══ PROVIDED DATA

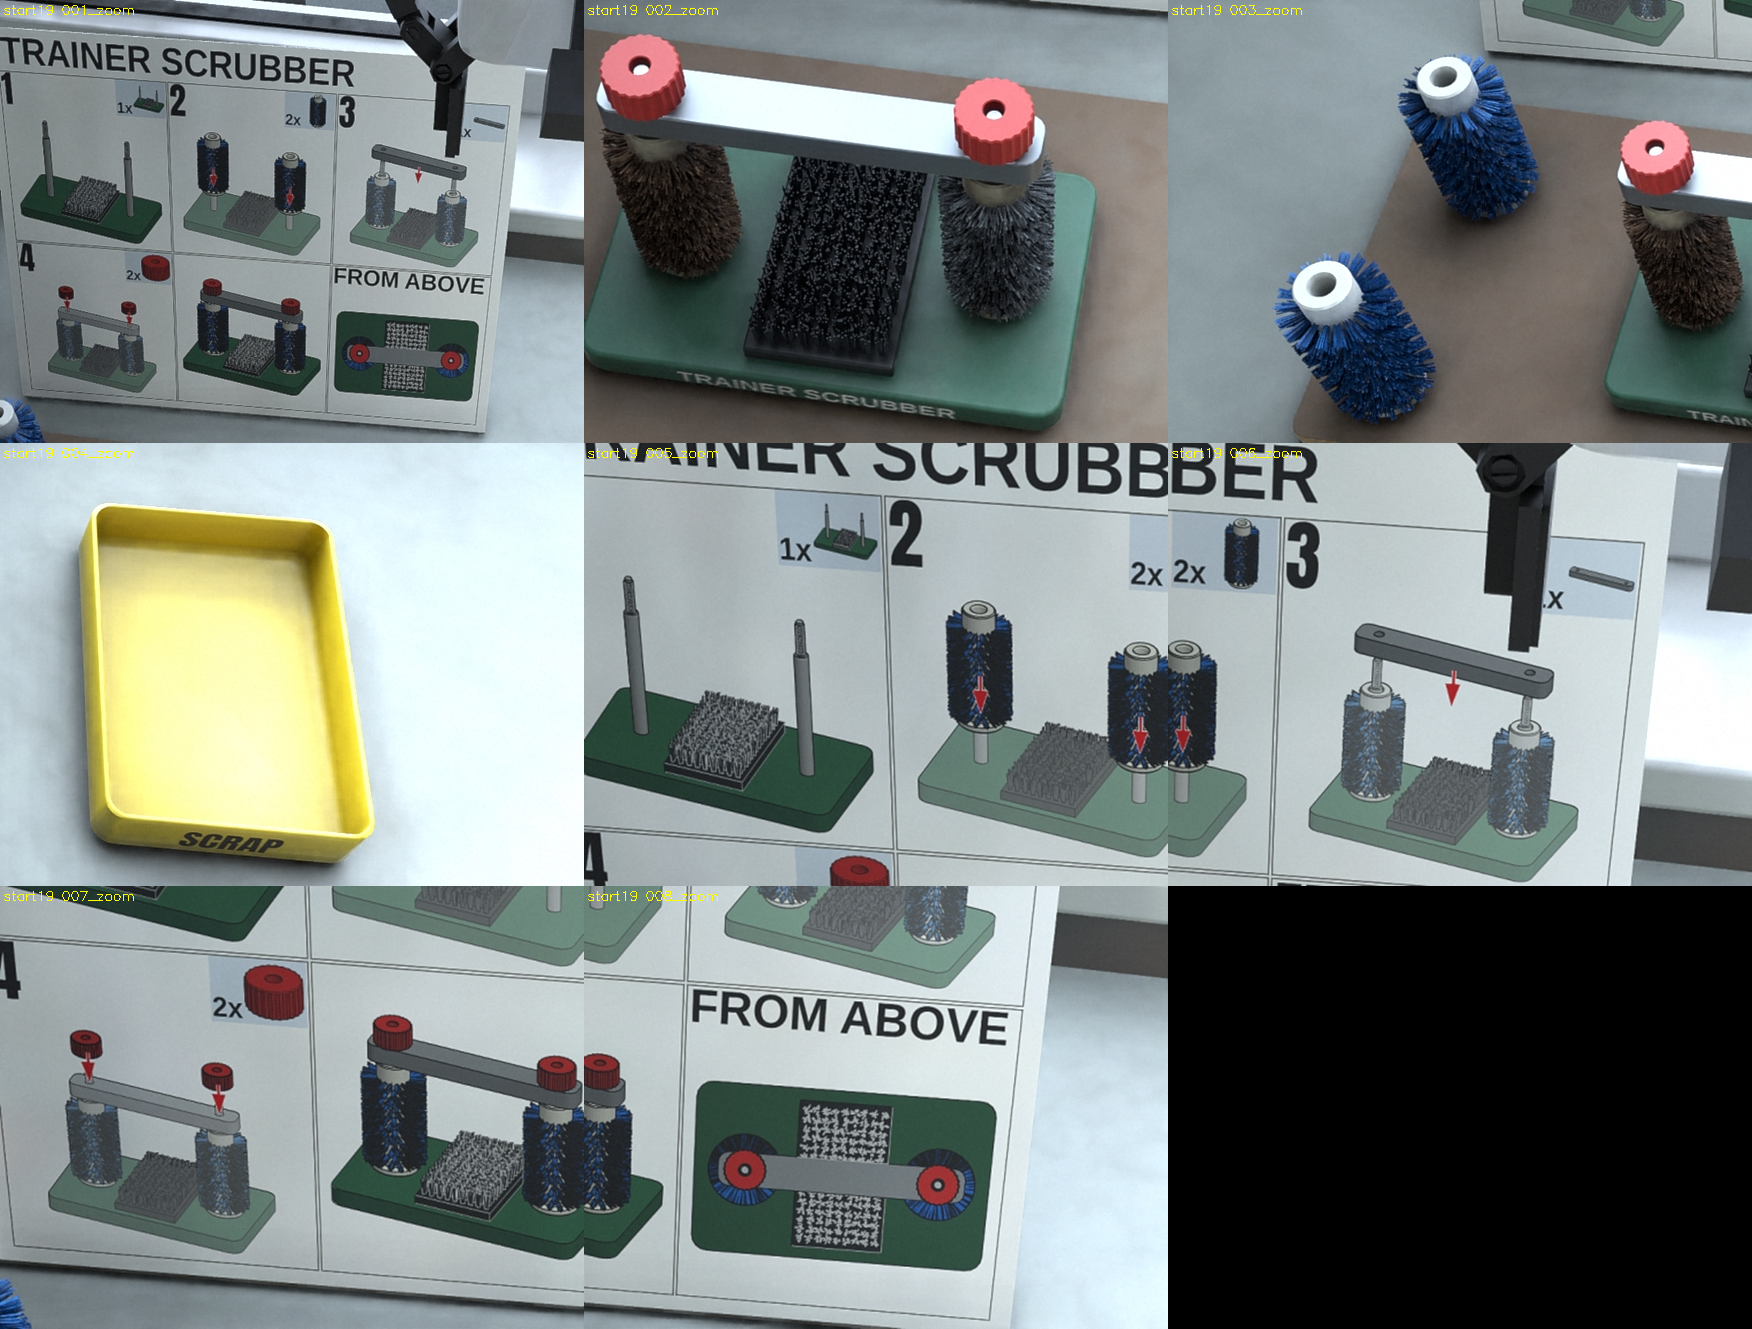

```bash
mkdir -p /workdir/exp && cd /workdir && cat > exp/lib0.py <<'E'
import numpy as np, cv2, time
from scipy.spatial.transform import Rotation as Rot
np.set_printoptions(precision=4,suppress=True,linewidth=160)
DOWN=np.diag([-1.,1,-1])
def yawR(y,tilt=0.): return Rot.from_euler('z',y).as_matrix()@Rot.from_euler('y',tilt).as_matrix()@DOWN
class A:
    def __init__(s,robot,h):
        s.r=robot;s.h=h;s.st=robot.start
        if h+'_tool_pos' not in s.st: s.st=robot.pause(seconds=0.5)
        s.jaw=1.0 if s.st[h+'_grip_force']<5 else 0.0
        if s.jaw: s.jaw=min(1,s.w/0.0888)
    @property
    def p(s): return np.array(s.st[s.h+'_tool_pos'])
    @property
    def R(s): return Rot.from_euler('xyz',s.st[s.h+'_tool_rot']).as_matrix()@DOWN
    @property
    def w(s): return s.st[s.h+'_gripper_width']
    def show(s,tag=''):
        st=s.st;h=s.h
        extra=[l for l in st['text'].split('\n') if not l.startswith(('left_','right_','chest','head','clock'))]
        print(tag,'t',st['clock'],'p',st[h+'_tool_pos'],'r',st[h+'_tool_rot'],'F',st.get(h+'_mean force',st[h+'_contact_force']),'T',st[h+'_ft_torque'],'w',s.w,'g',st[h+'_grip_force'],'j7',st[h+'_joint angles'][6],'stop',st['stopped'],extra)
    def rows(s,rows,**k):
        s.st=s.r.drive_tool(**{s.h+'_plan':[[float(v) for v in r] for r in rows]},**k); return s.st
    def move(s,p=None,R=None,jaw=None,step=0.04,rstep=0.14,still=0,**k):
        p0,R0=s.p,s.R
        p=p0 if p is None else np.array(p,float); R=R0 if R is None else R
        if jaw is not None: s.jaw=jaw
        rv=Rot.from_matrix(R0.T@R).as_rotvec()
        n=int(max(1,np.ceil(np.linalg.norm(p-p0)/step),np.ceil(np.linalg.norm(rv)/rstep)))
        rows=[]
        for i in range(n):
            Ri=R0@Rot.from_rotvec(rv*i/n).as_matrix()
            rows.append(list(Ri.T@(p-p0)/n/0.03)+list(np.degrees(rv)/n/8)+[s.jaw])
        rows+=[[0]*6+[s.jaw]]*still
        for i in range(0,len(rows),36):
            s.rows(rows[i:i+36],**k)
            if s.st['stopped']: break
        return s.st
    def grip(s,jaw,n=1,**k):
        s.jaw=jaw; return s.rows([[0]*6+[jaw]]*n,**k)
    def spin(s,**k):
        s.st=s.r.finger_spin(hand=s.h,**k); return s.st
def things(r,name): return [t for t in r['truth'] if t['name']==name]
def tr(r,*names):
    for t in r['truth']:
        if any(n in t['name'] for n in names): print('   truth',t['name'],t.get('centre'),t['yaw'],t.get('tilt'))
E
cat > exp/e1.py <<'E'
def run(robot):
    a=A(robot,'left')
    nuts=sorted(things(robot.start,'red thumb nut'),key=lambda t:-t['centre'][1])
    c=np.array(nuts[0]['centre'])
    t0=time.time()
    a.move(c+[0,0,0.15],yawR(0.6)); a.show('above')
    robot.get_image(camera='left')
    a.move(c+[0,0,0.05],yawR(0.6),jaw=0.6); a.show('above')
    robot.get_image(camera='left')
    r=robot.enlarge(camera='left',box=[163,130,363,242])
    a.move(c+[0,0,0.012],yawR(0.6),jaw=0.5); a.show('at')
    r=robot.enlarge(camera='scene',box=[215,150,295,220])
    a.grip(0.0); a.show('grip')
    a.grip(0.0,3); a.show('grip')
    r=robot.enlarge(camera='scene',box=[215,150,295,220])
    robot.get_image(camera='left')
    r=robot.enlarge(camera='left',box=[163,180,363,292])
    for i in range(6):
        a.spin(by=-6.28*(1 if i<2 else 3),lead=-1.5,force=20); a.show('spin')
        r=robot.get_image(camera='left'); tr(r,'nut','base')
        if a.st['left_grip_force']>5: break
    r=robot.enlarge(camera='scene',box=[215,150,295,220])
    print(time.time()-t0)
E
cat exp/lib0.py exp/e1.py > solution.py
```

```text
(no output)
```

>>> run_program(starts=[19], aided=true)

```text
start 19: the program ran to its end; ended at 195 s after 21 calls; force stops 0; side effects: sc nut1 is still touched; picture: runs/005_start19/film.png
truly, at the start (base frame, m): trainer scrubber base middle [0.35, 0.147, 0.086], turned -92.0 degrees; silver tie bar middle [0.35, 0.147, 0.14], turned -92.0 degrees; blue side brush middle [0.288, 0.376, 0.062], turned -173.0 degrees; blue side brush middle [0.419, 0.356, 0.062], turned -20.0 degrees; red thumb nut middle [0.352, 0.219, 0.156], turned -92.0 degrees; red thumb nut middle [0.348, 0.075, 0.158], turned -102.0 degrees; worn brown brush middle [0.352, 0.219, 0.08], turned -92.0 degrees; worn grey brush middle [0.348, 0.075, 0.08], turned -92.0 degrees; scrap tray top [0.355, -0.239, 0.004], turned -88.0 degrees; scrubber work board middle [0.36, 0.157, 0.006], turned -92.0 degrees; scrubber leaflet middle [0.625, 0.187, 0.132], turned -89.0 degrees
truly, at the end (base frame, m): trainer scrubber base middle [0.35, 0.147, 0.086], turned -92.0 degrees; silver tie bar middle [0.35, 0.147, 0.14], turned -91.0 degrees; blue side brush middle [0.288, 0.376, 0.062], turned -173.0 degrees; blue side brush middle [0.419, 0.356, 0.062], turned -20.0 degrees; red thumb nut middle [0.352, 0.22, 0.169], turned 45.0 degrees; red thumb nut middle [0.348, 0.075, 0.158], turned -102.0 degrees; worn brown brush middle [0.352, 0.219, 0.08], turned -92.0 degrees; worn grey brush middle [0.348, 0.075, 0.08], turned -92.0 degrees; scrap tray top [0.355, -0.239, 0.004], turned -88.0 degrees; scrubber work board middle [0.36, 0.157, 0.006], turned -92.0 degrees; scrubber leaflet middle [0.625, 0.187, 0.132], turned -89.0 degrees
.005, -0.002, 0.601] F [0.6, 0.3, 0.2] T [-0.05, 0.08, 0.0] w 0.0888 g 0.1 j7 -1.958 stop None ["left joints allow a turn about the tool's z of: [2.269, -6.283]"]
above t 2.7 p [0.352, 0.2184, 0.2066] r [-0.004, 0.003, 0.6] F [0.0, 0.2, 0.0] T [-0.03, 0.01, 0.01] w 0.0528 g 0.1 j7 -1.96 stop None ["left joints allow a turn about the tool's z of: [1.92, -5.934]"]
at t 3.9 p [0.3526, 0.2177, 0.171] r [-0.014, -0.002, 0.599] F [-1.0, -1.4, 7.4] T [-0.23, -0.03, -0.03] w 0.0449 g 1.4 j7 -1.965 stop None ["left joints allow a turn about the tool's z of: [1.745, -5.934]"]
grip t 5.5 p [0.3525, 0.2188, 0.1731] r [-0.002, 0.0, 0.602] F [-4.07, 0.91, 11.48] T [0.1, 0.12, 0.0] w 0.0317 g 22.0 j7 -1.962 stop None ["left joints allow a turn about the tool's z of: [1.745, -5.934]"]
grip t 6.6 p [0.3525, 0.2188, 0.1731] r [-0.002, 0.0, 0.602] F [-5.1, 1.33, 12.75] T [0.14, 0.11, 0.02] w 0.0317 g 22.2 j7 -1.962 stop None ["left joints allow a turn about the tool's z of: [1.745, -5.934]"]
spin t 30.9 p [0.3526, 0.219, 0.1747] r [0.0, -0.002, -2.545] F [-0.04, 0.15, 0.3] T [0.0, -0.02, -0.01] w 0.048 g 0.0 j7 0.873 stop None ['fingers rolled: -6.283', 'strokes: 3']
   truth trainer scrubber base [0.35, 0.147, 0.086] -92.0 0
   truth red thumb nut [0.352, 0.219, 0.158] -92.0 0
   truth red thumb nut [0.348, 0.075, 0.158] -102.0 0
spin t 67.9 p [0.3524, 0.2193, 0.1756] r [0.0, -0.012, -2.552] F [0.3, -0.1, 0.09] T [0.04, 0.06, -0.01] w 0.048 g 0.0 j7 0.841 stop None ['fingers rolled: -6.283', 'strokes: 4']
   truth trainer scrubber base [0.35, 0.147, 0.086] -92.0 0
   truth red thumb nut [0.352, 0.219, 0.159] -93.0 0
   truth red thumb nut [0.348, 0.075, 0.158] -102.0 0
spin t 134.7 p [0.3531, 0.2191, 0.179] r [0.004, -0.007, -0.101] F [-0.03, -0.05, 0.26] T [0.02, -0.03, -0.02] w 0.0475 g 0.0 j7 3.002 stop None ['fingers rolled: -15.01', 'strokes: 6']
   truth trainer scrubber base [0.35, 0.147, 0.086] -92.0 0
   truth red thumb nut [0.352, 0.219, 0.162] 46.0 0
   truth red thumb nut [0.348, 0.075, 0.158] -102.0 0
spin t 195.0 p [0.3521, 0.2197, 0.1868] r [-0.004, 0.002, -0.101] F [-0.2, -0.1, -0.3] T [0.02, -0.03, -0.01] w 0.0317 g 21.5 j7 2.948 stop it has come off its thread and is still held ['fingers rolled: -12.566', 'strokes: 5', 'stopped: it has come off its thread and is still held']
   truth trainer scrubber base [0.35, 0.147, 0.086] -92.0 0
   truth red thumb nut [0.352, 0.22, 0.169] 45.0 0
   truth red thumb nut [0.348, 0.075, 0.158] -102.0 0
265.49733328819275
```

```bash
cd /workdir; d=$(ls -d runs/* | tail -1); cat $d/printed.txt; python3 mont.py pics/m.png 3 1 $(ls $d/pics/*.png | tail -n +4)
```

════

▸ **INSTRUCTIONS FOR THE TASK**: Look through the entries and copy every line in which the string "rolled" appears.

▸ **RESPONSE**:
spin t 30.9 p [0.3526, 0.219, 0.1747] r [0.0, -0.002, -2.545] F [-0.04, 0.15, 0.3] T [0.0, -0.02, -0.01] w 0.048 g 0.0 j7 0.873 stop None ['fingers rolled: -6.283', 'strokes: 3']
spin t 67.9 p [0.3524, 0.2193, 0.1756] r [0.0, -0.012, -2.552] F [0.3, -0.1, 0.09] T [0.04, 0.06, -0.01] w 0.048 g 0.0 j7 0.841 stop None ['fingers rolled: -6.283', 'strokes: 4']
spin t 134.7 p [0.3531, 0.2191, 0.179] r [0.004, -0.007, -0.101] F [-0.03, -0.05, 0.26] T [0.02, -0.03, -0.02] w 0.0475 g 0.0 j7 3.002 stop None ['fingers rolled: -15.01', 'strokes: 6']
spin t 195.0 p [0.3521, 0.2197, 0.1868] r [-0.004, 0.002, -0.101] F [-0.2, -0.1, -0.3] T [0.02, -0.03, -0.01] w 0.0317 g 21.5 j7 2.948 stop it has come off its thread and is still held ['fingers rolled: -12.566', 'strokes: 5', 'stopped: it has come off its thread and is still held']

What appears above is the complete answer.